Messi did not win his first World Cup until 2022, after years of near misses and disappointment. Many extraordinary players never reach that moment at all.
What makes his story compelling is not just what he achieved, but he never lost the joy of the game along the way. It is easy to become so focused on a destination that we forget the value of the journey itself.
Whether we are building a business, raising a family, preparing for retirement, or learning something new, the most meaningful pursuits unfold over years of effort, setbacks, and growth.
Excellence and financial security are rarely achieved overnight. They are built over time, one practice, one adjustment, and one lesson at a time.
4. No One Stays on Top Forever
Every World Cup introduces a new generation of stars. That's what makes the tournament so compelling. Investors face a similar reality.
Twenty years ago, many people believed companies like Nokia, Blackberry, Intel, Cisco, and General Electric would dominate indefinitely. Some still exist. None occupy the place they once held in investors' imaginations.
This is why stock picking is so challenging. The question isn't whether a company is great today. The question is whether it will still be great ten or twenty years from now.
History suggests that few remain at the top forever.

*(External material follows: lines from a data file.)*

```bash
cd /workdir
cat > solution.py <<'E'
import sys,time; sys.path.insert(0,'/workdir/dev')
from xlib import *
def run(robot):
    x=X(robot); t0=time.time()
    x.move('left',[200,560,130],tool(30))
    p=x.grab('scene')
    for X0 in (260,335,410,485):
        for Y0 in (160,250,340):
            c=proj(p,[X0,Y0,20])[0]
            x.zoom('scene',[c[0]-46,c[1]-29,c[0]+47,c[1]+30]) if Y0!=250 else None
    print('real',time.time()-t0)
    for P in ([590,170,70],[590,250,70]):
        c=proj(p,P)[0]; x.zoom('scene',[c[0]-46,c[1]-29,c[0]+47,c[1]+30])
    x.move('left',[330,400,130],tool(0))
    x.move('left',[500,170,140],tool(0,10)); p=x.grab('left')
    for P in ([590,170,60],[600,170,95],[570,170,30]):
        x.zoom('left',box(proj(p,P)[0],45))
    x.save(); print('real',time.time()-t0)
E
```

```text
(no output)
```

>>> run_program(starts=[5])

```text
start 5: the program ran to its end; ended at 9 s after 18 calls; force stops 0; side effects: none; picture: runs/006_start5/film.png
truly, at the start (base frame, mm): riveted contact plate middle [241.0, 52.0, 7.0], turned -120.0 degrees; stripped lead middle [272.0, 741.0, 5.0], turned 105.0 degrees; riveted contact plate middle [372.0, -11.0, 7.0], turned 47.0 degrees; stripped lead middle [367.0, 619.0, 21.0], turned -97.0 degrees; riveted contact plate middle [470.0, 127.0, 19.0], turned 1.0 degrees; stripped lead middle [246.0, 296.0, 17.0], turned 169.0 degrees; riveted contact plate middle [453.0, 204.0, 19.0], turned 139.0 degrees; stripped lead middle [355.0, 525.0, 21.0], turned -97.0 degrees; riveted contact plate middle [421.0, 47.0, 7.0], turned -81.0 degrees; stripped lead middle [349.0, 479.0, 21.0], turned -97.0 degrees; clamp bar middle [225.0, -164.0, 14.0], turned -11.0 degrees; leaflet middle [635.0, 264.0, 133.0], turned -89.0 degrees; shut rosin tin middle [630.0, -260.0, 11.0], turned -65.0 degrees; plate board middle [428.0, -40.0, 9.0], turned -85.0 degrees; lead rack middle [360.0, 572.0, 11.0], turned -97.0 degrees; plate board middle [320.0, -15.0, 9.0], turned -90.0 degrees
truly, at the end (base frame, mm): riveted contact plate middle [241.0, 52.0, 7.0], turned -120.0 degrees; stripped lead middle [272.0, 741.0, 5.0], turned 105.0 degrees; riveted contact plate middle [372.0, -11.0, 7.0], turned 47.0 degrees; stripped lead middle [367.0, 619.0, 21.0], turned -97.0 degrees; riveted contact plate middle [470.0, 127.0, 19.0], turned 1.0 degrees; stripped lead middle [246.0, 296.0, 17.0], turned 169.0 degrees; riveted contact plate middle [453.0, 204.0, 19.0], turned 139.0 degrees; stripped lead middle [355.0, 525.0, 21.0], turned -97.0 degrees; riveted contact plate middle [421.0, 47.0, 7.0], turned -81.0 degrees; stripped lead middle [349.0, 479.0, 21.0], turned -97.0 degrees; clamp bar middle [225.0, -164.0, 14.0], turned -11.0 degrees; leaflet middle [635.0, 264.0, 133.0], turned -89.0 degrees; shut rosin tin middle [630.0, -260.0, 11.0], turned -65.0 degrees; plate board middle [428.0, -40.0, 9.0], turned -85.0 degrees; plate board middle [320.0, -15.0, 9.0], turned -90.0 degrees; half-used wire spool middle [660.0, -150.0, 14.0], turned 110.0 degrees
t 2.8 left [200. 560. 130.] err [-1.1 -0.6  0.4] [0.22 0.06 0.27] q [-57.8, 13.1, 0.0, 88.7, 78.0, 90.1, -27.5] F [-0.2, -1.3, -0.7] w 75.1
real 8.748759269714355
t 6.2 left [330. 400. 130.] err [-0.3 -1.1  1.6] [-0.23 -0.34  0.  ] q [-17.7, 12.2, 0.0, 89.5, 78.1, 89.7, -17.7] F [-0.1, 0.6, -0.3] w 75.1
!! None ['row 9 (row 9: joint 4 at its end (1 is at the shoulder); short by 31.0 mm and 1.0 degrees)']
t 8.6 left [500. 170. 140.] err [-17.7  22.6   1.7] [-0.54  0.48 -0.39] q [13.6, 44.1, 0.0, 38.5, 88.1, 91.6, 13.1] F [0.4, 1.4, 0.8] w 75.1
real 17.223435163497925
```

That's one reason we prefer broad diversification. Rather than trying to predict the next generation of winners, we own them all. Because change, not permanence, is what drives markets forward.
5. Home-Field Advantage Is Real
Perhaps we're a bit biased as a Washington-based firm, but Seattle has been one of the great hosts of this year's tournament.
The city has showcased what makes the Pacific Northwest distinctive: energy, hospitality, natural beauty, and a willingness to embrace a global moment -- even in the rain. The lesson extends beyond sports.
One of the most overlooked aspects of retirement planning is community. People often focus on finances while underestimating the importance of friendships, family relationships, volunteer opportunities, clubs, faith communities, and neighborhood connections.
Research consistently suggests that meaningful relationships are among the strongest contributors to happiness and longevity. Where you live matters. Who you share your life with matters even more.
6. Preparation Looks Like Luck
A great goal can look effortless. What you don’t see are the thousands of hours behind it. The same is true in life.
People often describe others as fortunate when they retire comfortably, navigate transitions smoothly, or handle uncertainty with confidence.
But what looks like luck is often preparation: steady saving, thoughtful planning, updated estate plans, careful tax planning, and conversations held before they were urgent.
Preparation rarely draws attention. But when life changes, it often becomes the difference.
7. Teams Beat Individuals
Even the best player in the world cannot win a World Cup alone. Success requires teammates, coaches, trainers, medical staff, analysts, and support systems working together. Life is no different.
No one makes it through major financial decisions alone. Attorneys help structure estate plans. Accountants help navigate taxes. Advisors help build long-term strategies. Family and friends provide perspective and support.
The strongest outcomes tend to come from teams, not individuals.
8. The Future Arrives Faster Than You Think
One of the striking things about the World Cup is how quickly generations change. A young breakout player in one tournament becomes a veteran in the next. Four years pass faster than most expect.
Life moves the same way. One day you’re starting a career. The next you’re watching your children graduate. Then retirement appears, seemingly all at once. Time rarely feels fast while we are living it. It definitely feels fast when we look back.
We cannot predict every outcome. We cannot eliminate uncertainty. But we can prepare thoughtfully, remain attentive, build strong relationships, and make the most of the time we have.
The goal is not simply to reach the finish line with the highest score.
It’s to enjoy the tournament while we are here.